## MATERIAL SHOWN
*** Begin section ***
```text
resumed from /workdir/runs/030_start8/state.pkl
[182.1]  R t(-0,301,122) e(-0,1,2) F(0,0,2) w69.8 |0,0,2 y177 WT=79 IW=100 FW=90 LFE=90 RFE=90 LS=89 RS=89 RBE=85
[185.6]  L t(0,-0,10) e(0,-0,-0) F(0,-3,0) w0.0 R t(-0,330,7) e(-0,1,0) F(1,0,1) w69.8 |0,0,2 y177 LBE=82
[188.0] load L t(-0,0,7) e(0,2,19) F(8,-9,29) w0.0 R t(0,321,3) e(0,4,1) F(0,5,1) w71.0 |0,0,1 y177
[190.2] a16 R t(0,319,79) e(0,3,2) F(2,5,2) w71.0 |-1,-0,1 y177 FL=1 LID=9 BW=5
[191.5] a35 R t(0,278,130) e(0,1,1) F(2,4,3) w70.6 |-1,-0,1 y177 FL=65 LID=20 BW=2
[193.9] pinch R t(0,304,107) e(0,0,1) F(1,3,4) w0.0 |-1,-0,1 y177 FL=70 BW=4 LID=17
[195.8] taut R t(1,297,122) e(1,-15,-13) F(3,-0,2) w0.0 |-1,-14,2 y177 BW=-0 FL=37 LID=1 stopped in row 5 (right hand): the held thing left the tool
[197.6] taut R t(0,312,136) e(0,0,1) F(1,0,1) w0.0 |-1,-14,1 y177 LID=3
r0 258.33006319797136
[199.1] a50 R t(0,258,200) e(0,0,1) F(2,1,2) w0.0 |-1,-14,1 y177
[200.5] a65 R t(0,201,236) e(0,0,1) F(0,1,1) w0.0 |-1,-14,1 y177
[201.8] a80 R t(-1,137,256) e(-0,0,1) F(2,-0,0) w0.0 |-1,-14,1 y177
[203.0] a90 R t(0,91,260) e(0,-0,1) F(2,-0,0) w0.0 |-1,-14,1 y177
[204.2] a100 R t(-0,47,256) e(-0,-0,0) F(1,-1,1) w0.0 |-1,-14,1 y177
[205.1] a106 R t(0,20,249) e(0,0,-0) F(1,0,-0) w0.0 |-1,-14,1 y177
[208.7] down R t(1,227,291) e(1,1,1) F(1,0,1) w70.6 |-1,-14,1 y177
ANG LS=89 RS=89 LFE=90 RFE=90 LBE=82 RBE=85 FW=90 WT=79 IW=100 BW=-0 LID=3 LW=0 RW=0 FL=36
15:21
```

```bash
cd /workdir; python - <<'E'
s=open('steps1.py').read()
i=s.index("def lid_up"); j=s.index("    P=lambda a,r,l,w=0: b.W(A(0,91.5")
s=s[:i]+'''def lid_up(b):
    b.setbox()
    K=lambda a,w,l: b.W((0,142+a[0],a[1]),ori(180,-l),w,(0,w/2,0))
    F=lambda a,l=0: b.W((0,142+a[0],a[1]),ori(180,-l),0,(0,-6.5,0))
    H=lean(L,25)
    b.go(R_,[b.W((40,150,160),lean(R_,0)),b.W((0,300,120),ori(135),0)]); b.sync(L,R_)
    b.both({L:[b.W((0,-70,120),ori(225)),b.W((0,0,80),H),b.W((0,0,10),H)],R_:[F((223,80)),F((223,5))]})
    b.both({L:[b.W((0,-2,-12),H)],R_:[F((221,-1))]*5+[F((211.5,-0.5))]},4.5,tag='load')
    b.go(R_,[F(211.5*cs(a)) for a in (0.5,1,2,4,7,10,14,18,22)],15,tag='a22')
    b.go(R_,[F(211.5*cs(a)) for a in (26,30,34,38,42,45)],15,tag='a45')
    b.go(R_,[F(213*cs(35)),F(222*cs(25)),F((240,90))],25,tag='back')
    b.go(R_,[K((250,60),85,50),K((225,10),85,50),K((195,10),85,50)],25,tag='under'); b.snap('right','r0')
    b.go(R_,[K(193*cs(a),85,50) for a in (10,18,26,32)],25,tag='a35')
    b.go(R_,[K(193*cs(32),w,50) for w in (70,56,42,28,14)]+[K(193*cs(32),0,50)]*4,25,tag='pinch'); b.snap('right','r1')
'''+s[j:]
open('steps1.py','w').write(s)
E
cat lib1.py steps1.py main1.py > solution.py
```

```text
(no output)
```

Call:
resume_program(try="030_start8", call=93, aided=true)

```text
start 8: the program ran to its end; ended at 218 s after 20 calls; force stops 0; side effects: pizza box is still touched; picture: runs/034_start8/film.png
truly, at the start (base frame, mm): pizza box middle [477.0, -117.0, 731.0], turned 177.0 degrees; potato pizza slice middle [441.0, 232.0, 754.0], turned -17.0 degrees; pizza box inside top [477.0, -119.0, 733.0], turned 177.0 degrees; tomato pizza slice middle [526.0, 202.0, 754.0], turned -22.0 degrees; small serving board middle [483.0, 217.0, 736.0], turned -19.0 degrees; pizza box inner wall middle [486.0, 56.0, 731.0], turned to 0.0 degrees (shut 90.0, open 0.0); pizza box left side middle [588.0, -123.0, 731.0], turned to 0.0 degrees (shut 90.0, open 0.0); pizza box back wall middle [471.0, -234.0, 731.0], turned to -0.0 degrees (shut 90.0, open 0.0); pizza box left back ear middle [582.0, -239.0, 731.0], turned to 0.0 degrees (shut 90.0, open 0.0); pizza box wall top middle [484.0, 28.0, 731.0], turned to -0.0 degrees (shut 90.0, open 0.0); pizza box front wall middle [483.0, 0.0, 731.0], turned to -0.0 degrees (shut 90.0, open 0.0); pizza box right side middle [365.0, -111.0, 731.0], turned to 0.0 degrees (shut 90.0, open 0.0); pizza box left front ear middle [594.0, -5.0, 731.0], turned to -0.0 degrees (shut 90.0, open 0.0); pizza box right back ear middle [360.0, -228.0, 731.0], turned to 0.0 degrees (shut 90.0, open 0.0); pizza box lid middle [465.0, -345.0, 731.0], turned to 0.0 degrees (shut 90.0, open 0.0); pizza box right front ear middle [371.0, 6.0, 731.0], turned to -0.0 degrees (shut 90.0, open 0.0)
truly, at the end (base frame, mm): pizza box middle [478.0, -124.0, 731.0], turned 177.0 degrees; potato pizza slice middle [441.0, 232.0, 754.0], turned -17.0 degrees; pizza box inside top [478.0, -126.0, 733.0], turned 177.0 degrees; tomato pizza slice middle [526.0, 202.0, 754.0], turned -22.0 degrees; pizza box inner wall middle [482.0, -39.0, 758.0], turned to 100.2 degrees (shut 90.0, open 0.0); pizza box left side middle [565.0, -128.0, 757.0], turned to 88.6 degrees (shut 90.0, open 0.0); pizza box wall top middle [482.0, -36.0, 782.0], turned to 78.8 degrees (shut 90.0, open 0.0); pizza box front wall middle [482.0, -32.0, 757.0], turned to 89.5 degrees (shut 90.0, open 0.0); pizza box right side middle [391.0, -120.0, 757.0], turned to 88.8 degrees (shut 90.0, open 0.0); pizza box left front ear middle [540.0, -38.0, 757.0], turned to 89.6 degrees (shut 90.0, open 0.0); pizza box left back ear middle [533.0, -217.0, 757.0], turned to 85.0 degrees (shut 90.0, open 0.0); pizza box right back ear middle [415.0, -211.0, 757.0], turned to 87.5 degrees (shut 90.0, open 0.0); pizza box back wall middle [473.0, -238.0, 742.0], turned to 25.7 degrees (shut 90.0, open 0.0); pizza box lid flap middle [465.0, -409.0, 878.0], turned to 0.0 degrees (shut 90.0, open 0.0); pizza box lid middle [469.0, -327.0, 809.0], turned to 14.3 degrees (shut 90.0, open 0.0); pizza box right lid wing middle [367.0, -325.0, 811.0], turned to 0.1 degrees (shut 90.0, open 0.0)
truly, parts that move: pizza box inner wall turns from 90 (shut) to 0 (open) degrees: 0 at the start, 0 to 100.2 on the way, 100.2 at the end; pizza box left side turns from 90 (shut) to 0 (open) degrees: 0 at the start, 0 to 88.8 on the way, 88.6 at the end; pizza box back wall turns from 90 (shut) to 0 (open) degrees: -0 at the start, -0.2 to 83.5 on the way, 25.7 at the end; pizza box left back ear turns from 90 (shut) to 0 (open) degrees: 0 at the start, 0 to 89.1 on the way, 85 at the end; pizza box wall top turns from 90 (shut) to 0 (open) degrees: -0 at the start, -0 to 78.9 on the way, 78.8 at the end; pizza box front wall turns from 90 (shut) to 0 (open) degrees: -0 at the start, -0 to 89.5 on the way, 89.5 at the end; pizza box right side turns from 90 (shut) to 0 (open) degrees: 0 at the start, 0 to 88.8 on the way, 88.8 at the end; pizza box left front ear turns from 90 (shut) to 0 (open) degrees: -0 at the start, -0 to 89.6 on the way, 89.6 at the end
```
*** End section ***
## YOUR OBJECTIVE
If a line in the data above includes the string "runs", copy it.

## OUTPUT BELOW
resumed from /workdir/runs/030_start8/state.pkl
start 8: the program ran to its end; ended at 218 s after 20 calls; force stops 0; side effects: pizza box is still touched; picture: runs/034_start8/film.png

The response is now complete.